BACKGROUND: VLA-4 and CD38 predict a poor clinical outcome in chronic lymphocytic leukemia (CLL). We used CLL samples with discordant VLA-4/CD38 risk to address their individual roles in human bone marrow infiltration (BM), CLL cell homing to murine BM, and in supportive CLL cell-stromal cell interactions. METHODS: VLA-4, CD38, and Ki-67 expression was measured in CLL cells from peripheral blood (PB) and bone marrow (BM) aspirates. CLL BM infiltration rates, routinely determined by Pathology, were correlated to VLA-4 and CD38 expression. Short-term homing capacity of CLL cells was evaluated by adoptive transfer experiments. CLL cell viability and adhesion in stromal cell co-culture was determined. RESULTS: About 20% of CLL samples in our cohort displayed discordant VLA-4 and CD38 risk, with either high VLA-4 and low CD38 risk or vice versa. Using particularly such samples, we observed that VLA-4, and not CD38, was responsible for recirculation of CLL cells to murine BM. Human BM infiltration was also significantly higher in patients with high VLA-4 risk but not high CD38 risk. However, both molecules acted as independent prognostic markers. While both VLA-4 and CD38 expression were increased in BM-derived CLL cells, and VLA-4+ and CD38+ subpopulations showed enriched Ki-67 expression, VLA-4 did not contribute to CLL cell protection by stromal cells in vitro. CONCLUSIONS: Our data argue for a prominent role of VLA-4 but not CD38 expression in the homing of CLL cells to BM niches and in human BM infiltration, but only a limited role in their protection by stromal cells.

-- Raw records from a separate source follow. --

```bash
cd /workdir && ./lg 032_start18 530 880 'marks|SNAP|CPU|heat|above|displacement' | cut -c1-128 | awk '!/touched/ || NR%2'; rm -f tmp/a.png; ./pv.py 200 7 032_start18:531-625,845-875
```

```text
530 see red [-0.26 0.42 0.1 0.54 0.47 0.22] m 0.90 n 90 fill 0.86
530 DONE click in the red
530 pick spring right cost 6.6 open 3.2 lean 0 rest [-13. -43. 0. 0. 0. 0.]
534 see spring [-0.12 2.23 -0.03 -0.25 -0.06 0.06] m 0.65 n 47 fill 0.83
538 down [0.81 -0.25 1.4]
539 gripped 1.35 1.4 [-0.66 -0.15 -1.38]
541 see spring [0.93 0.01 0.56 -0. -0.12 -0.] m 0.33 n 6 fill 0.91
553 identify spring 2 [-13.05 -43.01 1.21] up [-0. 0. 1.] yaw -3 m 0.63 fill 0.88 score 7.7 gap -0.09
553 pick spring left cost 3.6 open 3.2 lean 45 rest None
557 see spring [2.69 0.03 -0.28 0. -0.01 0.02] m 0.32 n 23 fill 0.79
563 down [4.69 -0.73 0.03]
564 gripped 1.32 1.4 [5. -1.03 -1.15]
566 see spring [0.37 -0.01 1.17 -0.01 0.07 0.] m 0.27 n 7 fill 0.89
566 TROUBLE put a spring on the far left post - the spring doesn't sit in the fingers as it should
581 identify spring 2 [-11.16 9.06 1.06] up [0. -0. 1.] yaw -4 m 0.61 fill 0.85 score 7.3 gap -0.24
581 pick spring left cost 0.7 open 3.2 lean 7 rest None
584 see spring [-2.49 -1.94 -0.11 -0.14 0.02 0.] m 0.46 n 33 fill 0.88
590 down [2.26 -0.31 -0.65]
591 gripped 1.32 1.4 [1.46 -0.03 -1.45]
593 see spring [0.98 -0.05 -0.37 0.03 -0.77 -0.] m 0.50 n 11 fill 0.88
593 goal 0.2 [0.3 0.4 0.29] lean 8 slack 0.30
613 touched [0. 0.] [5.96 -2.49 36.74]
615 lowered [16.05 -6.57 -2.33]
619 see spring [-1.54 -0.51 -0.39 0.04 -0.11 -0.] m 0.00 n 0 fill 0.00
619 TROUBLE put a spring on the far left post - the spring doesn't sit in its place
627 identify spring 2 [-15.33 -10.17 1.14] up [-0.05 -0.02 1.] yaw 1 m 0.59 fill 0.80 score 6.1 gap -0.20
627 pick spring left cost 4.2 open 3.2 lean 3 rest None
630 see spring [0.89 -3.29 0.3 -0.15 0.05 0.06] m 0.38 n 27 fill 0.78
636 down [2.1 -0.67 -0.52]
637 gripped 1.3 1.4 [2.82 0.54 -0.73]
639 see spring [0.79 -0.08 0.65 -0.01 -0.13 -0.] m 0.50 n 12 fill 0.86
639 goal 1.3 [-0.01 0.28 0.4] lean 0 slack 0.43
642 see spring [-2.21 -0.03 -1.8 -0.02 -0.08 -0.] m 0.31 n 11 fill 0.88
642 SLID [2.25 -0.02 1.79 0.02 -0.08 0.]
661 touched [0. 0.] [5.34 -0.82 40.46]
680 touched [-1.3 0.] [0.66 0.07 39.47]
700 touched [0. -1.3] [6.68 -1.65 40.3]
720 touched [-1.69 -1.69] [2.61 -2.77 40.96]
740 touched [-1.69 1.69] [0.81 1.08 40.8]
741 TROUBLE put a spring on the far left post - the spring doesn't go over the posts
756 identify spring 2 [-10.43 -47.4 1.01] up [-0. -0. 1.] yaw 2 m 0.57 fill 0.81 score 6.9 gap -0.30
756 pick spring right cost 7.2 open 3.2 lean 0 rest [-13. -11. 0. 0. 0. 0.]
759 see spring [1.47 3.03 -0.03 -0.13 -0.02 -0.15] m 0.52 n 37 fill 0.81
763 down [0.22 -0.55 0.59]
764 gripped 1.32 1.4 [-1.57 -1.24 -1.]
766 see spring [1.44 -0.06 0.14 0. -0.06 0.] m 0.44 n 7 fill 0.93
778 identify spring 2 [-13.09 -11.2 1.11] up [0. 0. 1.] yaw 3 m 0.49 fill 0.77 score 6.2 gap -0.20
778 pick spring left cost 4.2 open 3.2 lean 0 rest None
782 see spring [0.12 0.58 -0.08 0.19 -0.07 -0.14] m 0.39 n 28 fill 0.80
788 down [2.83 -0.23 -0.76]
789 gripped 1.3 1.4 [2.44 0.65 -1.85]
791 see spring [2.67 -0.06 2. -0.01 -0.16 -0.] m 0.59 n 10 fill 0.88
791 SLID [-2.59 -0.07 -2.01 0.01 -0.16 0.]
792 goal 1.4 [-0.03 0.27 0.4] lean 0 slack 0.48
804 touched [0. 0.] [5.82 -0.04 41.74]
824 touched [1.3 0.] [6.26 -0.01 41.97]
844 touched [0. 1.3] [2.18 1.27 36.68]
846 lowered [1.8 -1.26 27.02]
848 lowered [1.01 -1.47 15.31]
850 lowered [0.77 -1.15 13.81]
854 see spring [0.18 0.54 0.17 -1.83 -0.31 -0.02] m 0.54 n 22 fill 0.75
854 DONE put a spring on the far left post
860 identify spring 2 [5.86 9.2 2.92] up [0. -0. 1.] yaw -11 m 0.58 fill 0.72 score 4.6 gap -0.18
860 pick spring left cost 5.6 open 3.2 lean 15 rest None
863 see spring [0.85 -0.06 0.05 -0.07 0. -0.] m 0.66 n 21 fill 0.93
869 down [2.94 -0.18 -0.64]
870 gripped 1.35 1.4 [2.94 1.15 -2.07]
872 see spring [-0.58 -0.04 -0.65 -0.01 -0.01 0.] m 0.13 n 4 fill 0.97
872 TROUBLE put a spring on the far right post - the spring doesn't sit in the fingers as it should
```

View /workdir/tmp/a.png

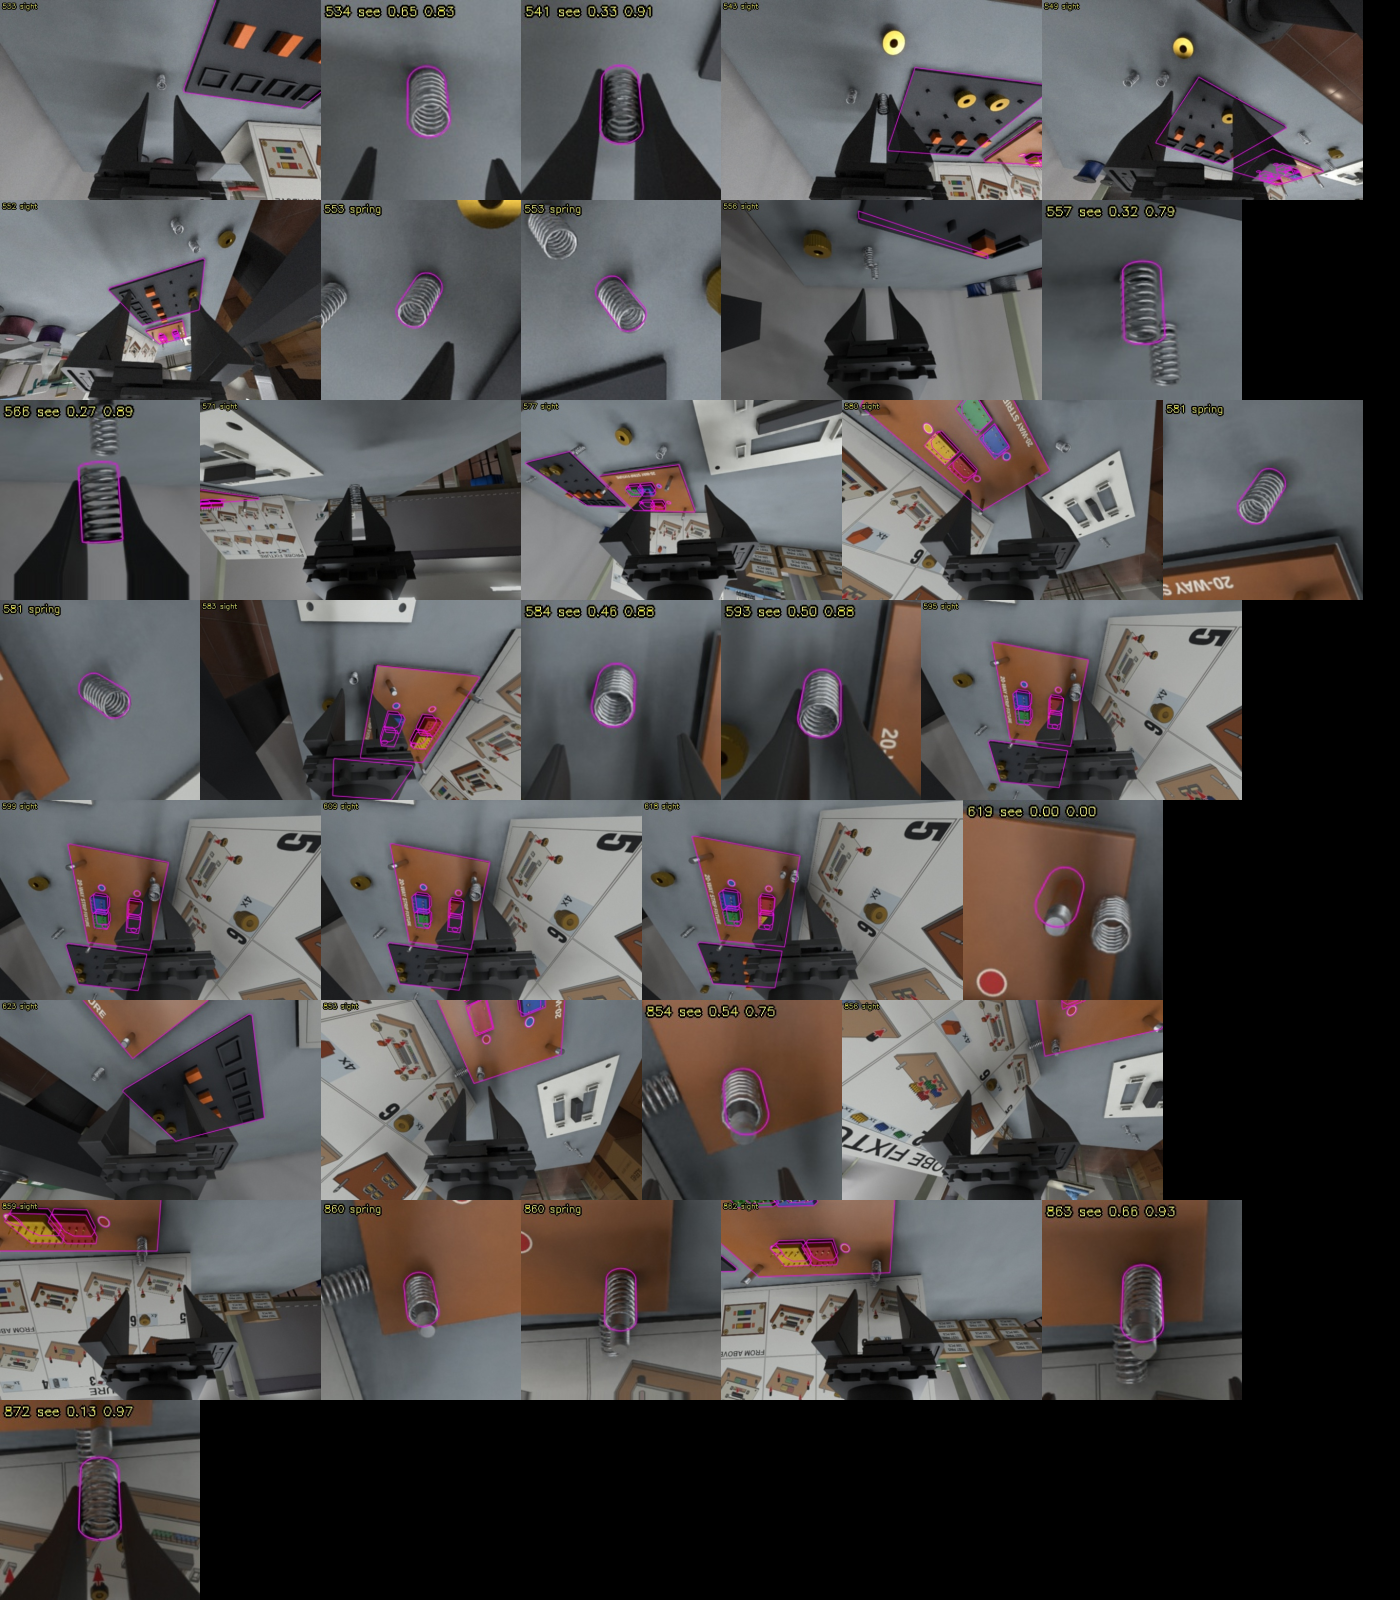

Modifying akt signaling in B-cell chronic lymphocytic leukemia cells.

Emerging evidence suggests that the survival of B-cell chronic lymphocytic leukemia (CLL) cells is dependent on microenvironmental influences such as antigenic stimulation and support by stromal cells. Akt, also known as protein kinase B, is a central component in prosurvival signaling downstream of these events. We investigated the role of Akt and its modulation by the protooncogene T-cell leukemia 1a (Tcl1a) in the survival pathways of primary CLL samples and CLL-derived prolymphocytic cell lines MEC-1 and MEC-2. Akt activation was increased by the protective presence of human bone marrow stromal cells and B-cell receptor mimicking signals but antagonized by direct Akt blockade with the novel specific inhibitor AiX, with preferential apoptosis induction in CLL cells with an unmutated immunoglobulin status, which predicts poor clinical outcome. In addition, we found a direct interaction of Akt with Tcl1a in an endogenous coimmunoprecipitation assay. Confirming the critical role of Tcl1a in modulating Akt signaling, Akt activation was enhanced by overexpressing Tcl1a in CLL. In contrast, decreasing Tcl1a levels by small interfering RNA reduced Akt activation in the fludarabine-insensitive CLL cell line MEC-2 and sensitized the malignant cells to fludarabine treatment. In summary, our data reveal a significant role for the Akt-Tcl1a axis in CLL survival and propose a further evaluation of this interplay for targeting chemoresistance phenomena.